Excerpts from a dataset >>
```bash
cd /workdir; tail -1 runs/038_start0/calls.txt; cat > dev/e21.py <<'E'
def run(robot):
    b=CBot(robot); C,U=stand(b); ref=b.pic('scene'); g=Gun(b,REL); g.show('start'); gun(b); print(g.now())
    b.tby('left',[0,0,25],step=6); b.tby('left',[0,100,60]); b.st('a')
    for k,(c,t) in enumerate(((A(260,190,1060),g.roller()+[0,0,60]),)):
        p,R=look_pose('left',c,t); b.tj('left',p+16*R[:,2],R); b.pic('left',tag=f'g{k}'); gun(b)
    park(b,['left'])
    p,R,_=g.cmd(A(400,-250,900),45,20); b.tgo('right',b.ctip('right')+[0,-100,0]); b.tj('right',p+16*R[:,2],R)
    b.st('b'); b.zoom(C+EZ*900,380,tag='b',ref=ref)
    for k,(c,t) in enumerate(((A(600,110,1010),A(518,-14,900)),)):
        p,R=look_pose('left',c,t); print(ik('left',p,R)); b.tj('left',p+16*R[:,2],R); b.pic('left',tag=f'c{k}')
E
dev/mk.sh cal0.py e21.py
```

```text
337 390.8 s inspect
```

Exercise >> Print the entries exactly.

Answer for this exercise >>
```bash
cd /workdir; tail -1 runs/038_start0/calls.txt; cat > dev/e21.py <<'E'
def run(robot):
    b=CBot(robot); C,U=stand(b); ref=b.pic('scene'); g=Gun(b,REL); g.show('start'); gun(b); print(g.now())
    b.tby('left',[0,0,25],step=6); b.tby('left',[0,100,60]); b.st('a')
    for k,(c,t) in enumerate(((A(260,190,1060),g.roller()+[0,0,60]),)):
        p,R=look_pose('left',c,t); b.tj('left',p+16*R[:,2],R); b.pic('left',tag=f'g{k}'); gun(b)
    park(b,['left'])
    p,R,_=g.cmd(A(400,-250,900),45,20); b.tgo('right',b.ctip('right')+[0,-100,0]); b.tj('right',p+16*R[:,2],R)
    b.st('b'); b.zoom(C+EZ*900,380,tag='b',ref=ref)
    for k,(c,t) in enumerate(((A(600,110,1010),A(518,-14,900)),)):
        p,R=look_pose('left',c,t); print(ik('left',p,R)); b.tj('left',p+16*R[:,2],R); b.pic('left',tag=f'c{k}')
E
dev/mk.sh cal0.py e21.py
```

```text
337 390.8 s inspect
```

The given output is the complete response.